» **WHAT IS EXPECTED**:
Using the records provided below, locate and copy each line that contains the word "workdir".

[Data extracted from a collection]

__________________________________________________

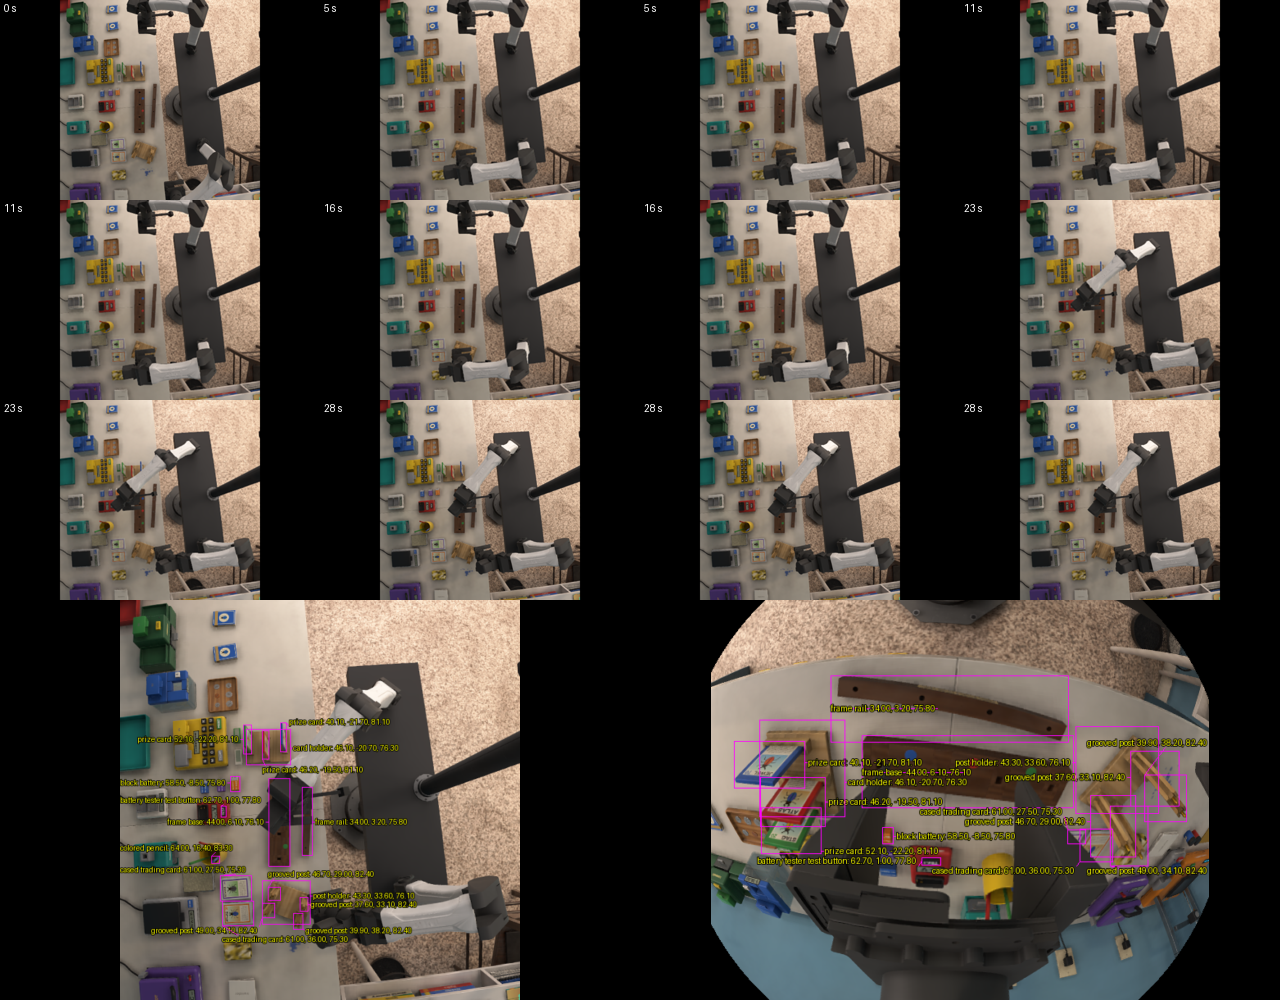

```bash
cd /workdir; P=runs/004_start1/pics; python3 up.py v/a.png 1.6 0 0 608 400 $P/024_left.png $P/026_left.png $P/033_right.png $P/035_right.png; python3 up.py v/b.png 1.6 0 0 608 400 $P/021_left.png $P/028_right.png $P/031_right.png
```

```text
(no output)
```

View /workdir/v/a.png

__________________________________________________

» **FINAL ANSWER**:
cd /workdir; P=runs/004_start1/pics; python3 up.py v/a.png 1.6 0 0 608 400 $P/024_left.png $P/026_left.png $P/033_right.png $P/035_right.png; python3 up.py v/b.png 1.6 0 0 608 400 $P/021_left.png $P/028_right.png $P/031_right.png
View /workdir/v/a.png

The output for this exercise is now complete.